Лепель опустел за считанные часы, и эмиссары Матвея Ивановича, прибывшие посмотреть на новых союзников, нашли единственного человека в форме – местного военкома. А вокруг донельзя изгаженного вокзала, где табором стояли защитники отечества, валялись выдранные с мясом кокарды и погоны да разбитые продранные ботинки. Сброшенную форму, еще по-имперски добротную, горожане разобрали куда быстрее, чем ношеные гуманитарные маечки и джинсы. Эмиссаров городское начальство встретило вежливо и, прилично накормив, выпроводило. А в ответ на просьбу поддержать и защитить Родину попросило присмотреться к вокзалу и окрестностям и самим ответить на вопрос, кого от кого следует защищать.

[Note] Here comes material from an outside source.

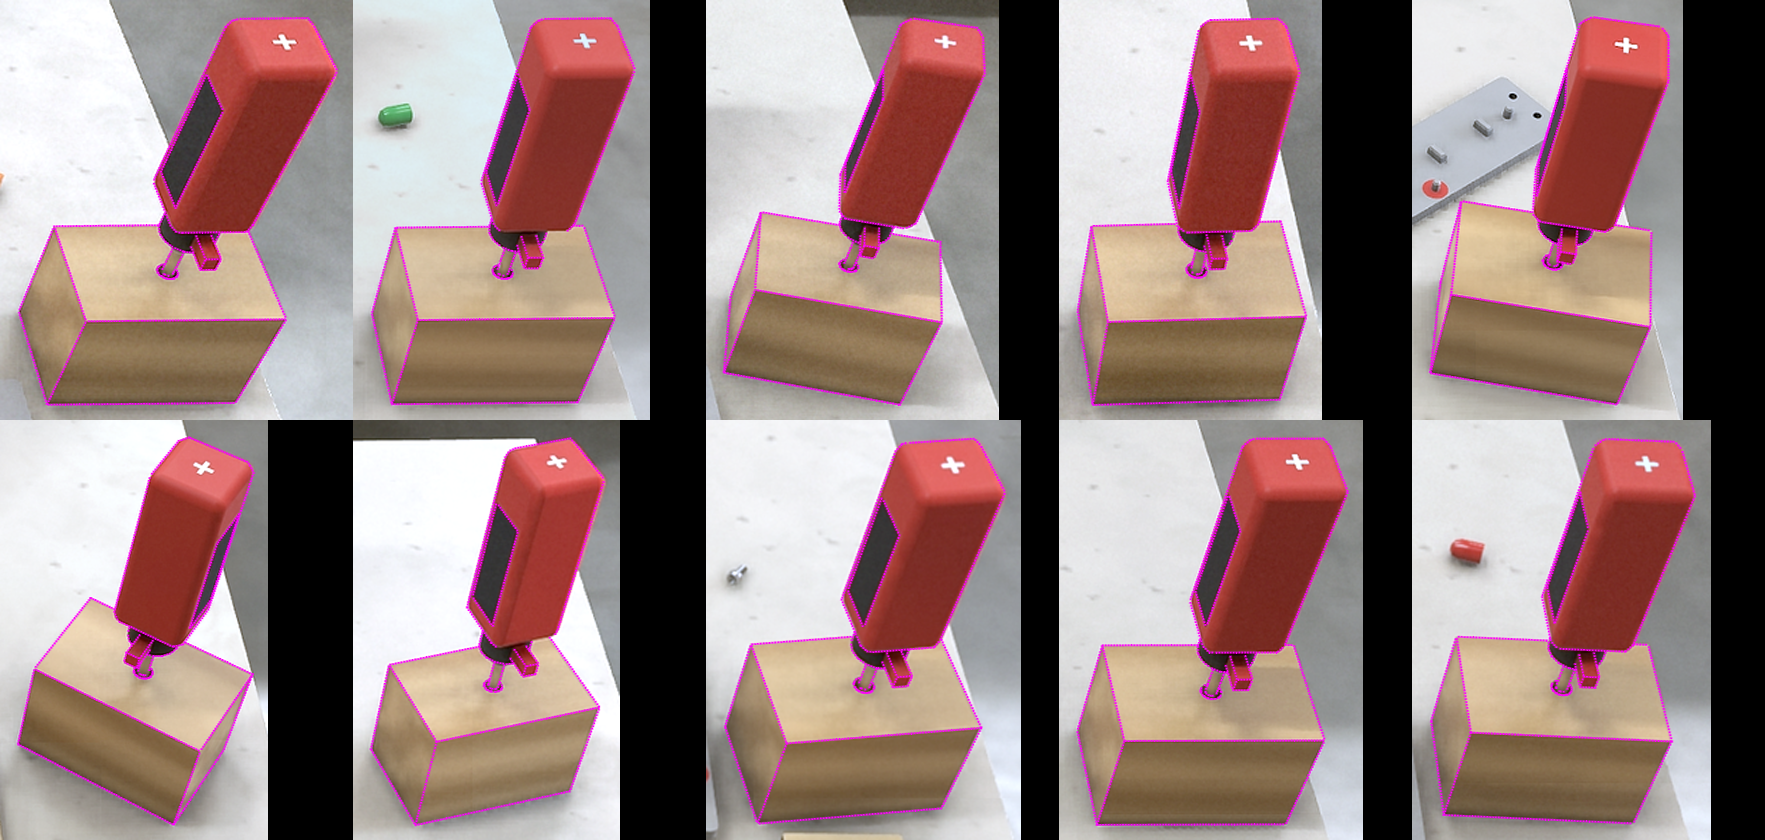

Запертые гомельским спецназом в Хойниках сами дозвонились до Матвея Ивановича, прося помощи оружием и пищей. Солдаты собирали грибы, от которых зашкаливали счетчики радиации, и охотились в лесу с рогатками и самодельными луками. Несколько тысяч людей, загнанных в оставленный людьми район, никто не кормил, а оружия было три десятка ракетниц на всех. Даже у офицеров не было табельных пистолетов. Спецназовцы перекрыли дороги и, напуганные известиями о бунте и беспорядках в Городе, стреляли во всё подозрительное. Солдаты дезертировали, пробирались лесами. Без денег, оборванные, грязные – добыча милиции любого города, где только появлялись. Пробирались как окруженцы сорок первого, ночуя в стогах, расспрашивая молодиц во дворах на отшибе, не проходил ли патруль. Матвей Иванович не хотел распылять силы, но среди пришедших к нему оказались люди, чьи сослуживцы погибали в радиоактивном лесу. Потому в Хойники ушли три машины с автоматами и амуницией, с «БМП» в охранении. Спецназ не ожидал вместо безоружных голодных новобранцев «голубых беретов» на броне. Конвой пробился, и в тот же день под Хойниками началась настоящая партизанщина, с налетами, грабежом и взорванными мостами.
Ни с юга, ни с востока к Городу не пошел никто. Война, уже прорвавшаяся в него изнутри, катилась к нему с запада.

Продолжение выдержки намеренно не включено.